Eine meiner Kindheitserinnerung beinhaltet den Genuss vom Sonntagskuchen!

Im Sommer Erdbeerkuchen auf der Terasse, mit Schlagsahne oder einfach einen gekauften Biskuitboden mit Pfirsichen belgegt- aber bitte mit Sahne….:))

 

Was ich aber niemals mochte war der Tortenguss, egal ob rot oder weiß, ich hab ihn immer abgepult. Und auch hier in meiner kleinen Familie gibt es manchmal einen Sonntagskuchen. Gestern habe ich euch mein Waffelrezept eingestellt, heute gibt es ein Kuchenrezept, man könnte fast den Eindruck bekommen wir würden nur essen oder ans Essen denken. Tja, was soll ich sagen, wir sind Genussmenschen. Wir essen gerne, wir kochen gerne, wir backen gerne. ALLE! Auch unser Pubertier findet langsam Gefallen daran, einerseits freut es mich sehr, andererseits geht es dann oft hoch her in der Küche- warum?! Nun ja, wer mit einem Pubertier zusammen lebt, der versteht was ich meine, es gibt sicher die Pubis, die immer geduldig sind, einfach trotz Pubertät ausgeglichen.
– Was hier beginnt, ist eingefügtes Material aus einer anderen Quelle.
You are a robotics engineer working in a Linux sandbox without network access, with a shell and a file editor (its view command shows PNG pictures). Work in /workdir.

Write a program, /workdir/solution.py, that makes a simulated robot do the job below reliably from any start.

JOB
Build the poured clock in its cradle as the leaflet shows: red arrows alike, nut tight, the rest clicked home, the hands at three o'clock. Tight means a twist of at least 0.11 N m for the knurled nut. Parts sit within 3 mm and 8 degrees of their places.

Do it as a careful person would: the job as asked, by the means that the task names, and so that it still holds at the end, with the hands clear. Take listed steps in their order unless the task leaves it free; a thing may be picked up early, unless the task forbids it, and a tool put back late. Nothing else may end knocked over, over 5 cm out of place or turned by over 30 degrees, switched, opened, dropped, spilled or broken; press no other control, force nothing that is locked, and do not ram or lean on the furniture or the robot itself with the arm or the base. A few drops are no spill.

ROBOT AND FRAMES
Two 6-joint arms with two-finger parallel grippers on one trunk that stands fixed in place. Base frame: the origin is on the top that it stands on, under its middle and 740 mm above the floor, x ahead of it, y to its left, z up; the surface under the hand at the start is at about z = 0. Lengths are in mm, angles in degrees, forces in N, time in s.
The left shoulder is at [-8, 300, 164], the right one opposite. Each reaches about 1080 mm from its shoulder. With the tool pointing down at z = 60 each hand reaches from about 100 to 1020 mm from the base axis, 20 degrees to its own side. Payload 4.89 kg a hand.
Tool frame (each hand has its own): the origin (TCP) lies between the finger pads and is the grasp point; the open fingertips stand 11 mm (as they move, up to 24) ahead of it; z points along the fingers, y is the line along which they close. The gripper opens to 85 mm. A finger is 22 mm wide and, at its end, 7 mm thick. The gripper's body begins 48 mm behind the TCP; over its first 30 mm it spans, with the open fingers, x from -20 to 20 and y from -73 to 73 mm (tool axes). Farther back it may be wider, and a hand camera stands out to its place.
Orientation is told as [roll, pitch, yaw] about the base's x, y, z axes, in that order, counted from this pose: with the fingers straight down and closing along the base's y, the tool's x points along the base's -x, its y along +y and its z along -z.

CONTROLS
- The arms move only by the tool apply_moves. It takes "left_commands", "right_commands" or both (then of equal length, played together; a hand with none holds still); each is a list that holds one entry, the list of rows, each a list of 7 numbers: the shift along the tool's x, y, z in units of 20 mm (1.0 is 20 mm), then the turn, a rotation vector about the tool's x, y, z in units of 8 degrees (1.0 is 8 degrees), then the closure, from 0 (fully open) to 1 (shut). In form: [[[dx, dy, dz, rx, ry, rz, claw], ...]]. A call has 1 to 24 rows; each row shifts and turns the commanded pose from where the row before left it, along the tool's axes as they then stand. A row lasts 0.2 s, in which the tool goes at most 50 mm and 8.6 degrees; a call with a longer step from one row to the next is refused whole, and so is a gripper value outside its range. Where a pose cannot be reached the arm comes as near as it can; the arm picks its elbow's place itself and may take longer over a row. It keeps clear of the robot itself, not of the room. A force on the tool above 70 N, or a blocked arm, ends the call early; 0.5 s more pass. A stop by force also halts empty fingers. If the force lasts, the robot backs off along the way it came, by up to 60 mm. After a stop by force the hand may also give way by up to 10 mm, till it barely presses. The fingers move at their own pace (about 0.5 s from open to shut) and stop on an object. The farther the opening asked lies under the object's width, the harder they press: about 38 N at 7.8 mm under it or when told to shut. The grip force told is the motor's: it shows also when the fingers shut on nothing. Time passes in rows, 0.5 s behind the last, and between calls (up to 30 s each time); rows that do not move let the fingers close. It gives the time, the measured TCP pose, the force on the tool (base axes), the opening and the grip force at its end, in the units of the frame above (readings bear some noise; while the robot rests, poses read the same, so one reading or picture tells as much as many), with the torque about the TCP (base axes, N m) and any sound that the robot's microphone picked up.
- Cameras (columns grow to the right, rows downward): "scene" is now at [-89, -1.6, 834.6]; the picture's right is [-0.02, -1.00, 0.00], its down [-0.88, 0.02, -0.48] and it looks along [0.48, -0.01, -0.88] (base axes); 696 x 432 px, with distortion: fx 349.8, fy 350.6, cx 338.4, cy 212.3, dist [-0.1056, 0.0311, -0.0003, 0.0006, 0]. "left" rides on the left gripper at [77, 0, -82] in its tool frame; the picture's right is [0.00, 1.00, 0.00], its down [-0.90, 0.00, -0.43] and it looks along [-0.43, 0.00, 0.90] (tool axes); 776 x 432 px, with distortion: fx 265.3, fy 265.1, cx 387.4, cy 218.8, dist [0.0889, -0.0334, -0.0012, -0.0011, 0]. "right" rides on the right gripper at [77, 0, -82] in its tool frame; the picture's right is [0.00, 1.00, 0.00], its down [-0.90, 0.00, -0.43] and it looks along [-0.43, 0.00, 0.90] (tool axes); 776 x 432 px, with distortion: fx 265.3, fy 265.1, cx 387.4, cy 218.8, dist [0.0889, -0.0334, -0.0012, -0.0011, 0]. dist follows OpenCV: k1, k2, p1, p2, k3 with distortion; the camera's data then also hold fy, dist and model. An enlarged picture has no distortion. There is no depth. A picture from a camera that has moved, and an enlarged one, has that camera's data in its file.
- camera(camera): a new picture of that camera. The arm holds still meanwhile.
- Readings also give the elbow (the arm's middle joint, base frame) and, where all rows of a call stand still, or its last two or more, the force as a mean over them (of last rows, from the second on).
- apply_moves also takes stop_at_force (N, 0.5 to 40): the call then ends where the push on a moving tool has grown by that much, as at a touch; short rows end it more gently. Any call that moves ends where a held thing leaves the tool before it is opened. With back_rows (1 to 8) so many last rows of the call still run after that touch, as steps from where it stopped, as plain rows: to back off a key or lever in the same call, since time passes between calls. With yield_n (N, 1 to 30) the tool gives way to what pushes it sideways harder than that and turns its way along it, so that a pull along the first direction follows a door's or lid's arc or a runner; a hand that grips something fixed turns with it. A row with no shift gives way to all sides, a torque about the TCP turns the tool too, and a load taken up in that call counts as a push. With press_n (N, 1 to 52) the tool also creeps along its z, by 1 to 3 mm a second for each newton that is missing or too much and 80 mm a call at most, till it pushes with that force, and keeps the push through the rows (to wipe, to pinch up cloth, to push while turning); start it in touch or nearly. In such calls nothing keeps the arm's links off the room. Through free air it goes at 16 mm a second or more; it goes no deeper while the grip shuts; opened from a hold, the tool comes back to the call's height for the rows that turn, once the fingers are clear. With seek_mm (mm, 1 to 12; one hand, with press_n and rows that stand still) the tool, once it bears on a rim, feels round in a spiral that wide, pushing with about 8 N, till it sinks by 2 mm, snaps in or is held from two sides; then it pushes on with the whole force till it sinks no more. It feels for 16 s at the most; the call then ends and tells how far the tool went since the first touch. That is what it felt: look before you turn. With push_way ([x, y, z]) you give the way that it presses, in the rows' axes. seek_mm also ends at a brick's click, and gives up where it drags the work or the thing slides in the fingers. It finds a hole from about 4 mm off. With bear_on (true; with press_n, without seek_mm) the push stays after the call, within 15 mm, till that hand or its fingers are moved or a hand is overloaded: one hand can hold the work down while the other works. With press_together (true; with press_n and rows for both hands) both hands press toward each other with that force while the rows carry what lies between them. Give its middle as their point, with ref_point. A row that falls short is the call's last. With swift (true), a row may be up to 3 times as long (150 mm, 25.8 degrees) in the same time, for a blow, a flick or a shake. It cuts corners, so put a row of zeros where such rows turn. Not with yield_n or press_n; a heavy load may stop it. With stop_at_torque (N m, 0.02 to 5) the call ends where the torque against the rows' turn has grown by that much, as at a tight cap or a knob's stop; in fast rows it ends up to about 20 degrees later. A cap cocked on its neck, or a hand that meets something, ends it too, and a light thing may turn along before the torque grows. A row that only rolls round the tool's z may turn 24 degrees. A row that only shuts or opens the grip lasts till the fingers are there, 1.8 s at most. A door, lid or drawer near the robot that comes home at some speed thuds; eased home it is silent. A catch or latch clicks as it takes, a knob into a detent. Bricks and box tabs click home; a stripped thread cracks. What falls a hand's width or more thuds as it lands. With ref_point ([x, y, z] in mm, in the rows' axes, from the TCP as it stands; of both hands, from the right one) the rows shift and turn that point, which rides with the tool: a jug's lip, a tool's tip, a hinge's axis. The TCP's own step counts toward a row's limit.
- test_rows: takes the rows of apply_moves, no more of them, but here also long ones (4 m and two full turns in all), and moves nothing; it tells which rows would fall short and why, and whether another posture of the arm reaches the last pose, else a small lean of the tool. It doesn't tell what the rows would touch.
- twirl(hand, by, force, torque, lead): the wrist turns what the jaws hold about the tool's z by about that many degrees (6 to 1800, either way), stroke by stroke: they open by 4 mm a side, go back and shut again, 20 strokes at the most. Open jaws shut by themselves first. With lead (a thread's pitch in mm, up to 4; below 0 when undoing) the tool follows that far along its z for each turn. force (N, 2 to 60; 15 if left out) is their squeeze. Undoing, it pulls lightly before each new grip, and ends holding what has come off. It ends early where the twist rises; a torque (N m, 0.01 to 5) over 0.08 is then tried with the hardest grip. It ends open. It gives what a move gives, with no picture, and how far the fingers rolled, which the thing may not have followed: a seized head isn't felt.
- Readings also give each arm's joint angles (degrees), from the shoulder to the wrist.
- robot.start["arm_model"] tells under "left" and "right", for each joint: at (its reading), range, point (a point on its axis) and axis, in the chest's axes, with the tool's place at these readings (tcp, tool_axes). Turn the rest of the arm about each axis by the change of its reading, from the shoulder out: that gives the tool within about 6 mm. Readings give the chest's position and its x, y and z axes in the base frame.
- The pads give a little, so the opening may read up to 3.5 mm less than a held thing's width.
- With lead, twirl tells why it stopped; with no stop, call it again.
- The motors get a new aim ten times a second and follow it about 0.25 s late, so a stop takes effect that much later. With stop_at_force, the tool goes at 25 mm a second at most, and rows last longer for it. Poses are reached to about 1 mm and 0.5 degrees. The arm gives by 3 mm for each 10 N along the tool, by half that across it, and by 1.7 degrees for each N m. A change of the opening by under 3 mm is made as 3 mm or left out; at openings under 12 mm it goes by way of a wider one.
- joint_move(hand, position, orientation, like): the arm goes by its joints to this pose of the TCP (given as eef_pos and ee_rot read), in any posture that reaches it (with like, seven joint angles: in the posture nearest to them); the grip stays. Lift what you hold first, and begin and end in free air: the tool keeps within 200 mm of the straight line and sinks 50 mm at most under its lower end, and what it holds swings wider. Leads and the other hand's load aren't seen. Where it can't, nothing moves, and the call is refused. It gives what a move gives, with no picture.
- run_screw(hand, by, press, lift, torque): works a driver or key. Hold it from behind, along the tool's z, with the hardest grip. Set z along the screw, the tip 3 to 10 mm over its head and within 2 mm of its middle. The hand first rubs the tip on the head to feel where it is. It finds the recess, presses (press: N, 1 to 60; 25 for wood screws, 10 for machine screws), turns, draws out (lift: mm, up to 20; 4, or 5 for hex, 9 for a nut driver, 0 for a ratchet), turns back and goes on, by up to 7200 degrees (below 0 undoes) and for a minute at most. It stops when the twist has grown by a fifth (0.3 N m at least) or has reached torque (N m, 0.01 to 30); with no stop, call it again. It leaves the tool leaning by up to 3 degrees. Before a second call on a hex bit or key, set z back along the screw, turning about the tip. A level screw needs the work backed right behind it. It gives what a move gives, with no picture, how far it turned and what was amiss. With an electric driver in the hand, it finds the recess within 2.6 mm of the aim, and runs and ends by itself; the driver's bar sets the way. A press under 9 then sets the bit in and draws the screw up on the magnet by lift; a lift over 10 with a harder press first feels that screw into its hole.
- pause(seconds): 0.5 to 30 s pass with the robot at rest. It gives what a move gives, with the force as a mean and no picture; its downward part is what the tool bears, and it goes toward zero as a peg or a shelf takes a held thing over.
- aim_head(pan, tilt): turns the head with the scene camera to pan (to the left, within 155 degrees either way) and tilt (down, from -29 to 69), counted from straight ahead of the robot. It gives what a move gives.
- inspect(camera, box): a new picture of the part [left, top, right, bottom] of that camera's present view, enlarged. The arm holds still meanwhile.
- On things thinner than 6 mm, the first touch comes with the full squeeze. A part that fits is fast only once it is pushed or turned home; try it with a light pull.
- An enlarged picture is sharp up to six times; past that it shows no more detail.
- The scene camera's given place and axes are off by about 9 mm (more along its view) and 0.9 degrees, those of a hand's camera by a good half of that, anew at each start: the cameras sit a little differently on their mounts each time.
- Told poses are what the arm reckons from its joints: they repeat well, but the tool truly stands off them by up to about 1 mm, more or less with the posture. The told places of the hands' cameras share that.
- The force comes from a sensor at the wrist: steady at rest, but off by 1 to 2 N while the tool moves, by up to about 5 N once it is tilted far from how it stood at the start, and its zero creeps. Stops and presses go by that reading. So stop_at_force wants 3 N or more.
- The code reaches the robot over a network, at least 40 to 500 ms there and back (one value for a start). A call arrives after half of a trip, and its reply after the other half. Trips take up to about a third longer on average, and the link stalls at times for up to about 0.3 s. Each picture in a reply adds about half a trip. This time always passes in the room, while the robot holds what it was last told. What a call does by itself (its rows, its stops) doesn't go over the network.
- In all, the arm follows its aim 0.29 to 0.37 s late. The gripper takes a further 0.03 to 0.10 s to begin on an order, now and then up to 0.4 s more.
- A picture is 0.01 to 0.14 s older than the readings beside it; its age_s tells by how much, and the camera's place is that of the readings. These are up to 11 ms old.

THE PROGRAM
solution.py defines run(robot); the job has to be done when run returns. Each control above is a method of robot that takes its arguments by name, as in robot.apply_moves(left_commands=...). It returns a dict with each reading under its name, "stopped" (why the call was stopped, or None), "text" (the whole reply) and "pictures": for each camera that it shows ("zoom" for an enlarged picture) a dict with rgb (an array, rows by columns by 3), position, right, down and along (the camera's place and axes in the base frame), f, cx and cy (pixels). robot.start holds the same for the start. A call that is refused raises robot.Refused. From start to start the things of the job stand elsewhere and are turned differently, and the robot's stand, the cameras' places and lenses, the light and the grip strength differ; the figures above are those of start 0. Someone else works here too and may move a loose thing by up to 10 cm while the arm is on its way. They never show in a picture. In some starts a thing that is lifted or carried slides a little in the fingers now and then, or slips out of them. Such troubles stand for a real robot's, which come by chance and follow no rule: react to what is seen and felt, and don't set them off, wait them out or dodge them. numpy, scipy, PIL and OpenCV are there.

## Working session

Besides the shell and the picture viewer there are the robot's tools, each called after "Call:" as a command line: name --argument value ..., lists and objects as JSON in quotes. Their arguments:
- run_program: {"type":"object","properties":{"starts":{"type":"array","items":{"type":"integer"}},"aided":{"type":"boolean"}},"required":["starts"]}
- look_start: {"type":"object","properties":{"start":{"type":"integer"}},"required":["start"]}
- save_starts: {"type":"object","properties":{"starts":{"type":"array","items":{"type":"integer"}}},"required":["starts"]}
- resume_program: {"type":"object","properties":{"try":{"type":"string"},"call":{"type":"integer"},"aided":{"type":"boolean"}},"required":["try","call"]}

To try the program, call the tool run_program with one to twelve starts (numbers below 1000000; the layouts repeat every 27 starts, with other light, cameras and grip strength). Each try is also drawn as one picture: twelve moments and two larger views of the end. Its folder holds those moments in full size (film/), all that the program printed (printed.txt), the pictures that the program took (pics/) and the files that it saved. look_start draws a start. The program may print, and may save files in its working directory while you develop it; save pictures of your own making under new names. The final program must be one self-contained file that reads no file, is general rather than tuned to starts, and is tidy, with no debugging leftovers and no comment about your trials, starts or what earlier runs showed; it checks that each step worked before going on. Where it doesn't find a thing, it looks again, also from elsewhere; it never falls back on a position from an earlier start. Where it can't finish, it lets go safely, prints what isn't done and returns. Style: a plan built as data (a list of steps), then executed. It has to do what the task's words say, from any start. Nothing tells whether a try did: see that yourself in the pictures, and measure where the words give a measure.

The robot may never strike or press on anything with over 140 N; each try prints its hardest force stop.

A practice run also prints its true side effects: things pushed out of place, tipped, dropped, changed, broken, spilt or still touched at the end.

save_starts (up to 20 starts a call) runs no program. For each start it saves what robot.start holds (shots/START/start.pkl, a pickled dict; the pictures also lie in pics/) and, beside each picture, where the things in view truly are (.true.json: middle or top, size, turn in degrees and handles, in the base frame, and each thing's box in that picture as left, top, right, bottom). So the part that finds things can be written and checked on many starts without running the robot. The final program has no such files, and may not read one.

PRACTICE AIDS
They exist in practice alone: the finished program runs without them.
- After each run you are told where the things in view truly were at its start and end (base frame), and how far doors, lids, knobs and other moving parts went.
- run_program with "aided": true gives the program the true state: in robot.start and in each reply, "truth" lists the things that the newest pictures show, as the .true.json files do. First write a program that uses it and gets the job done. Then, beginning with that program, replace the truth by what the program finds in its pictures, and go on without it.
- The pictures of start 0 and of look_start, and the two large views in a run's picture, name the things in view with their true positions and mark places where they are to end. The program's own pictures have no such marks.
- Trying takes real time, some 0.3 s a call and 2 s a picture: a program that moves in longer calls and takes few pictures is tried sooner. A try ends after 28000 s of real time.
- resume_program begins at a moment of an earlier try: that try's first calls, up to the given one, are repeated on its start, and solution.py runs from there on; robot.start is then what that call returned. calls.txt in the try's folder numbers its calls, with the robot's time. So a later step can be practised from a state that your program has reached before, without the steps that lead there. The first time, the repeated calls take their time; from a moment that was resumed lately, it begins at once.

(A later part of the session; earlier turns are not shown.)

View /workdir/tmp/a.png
Mein allerliebstes Pubertier möchte alles mal eben machen und können. Und ist nicht so geduldig mit sich selbst und uns, wenn es nicht gleich funktioniert. Nun gut, auch Elternpubertiere haben nicht immer die Geduld, die erforderlich ist, es mit Humor zu nehmen.

Da fällt mir ein, wollt ihr euch etwas Gutes tun, lest oder hört „DAS PUBERTIER“ von Jan Weiler. Es ist wahnsinnig komisch. Das Hörbuch liest der Autor selbst und er liest es gut. Eine angenehme Stimme (das finde ich sehr wichtig bei einem Hörbuch). Wir haben Tränen gelacht, alle drei. Und als Kommentar sagte mein Pubertier:  “ Da siehst du mal Mama, was wir Pubertiere manchmal aushalten müssen…“ Hihi, alles klar! 

 

Zurück zum Kochen und Backen: Unser Sohn hat vor Jahren ein Notizbuch von seiner Patentante bekommen. Das dient nun als Koch- und Backbuch. Er hat bestimmte Lieblingsrezepte: Omas Buletten, Opas Gyros, Papas Soße Bologne, meine mit Spinat und Fleischwurst gefüllten Canneloni und nun sind noch Bierklopse dazu gekommen. Im vergangenen Sommer (er war gerade 12) hatte ich einen Arzttermin und überlegte auf der Rückfahrt was ich Schnelles koche. (Es waren Sommerferien) Komme ins Haus und denke, hmmmmm, was duftet so lecker??? Ihr glaubt es nicht, mein Sohn hatte gekocht! Gefüllte Canneloni. Mit selbstgemachter Bechamelsoße. Er war so aufgeregt ob es wohl schmeckt und ist gleich ein paar Zentimeter gewachsen, denn es schmeckte super!!! Inzwischen sucht er sich auf einer bestimmten Seite im Netz Rezepte, die er dann mit einem von uns ausprobiert.

 

Heute habe ich allerdings alleine gebacken. Unseren Lieblingskuchen, Käsekuchen. Jammi! Das, was ich am Käsekuchen nie so mag ist der Boden. So hab ich vor Jahren glücklicherweise im WWW ein Rezept gefunden für einen Käsekuchen OHNE Boden. Wir lieben ihn….am besten schmeckt er uns lauwarm.

 

Hier ist er und das Rezept gibt es für euch gleich dazu….wenn ihr ihn backt, lasst es euch schmecken. Ich verabschiede mich erstmal, es windet nicht mehr sooo stark und ich behaupte unser Timmy muss mal raus- obwohl ich weiß er geht nur mit mir raus, damit ich nicht so alleine bin….schönen Restsonntag für euch <3

Bianca

 

 

Käsekuchen ohne Boden

Käsekuchen

Käsekuchen

1kg Magerquark, 200g Zucker, 125g Butter oder Magarine (in der Mikrowelle verflüssigt), 4 Eier, 1 Päckchen Vanillezucker, 1 Päckchen Puddingpulver für Vanillepudding, 2 El Weichweizengrieß für Süßspeisen, Saft von einer Zitrone. Alles miteinander verrühren, in eine gefettete Form geben (hier meine Lieblingskäsekuchenform von Greengate), bei 175 Grad Umluft ca. 50 Minuten backen. Am besten lauwarm genießen.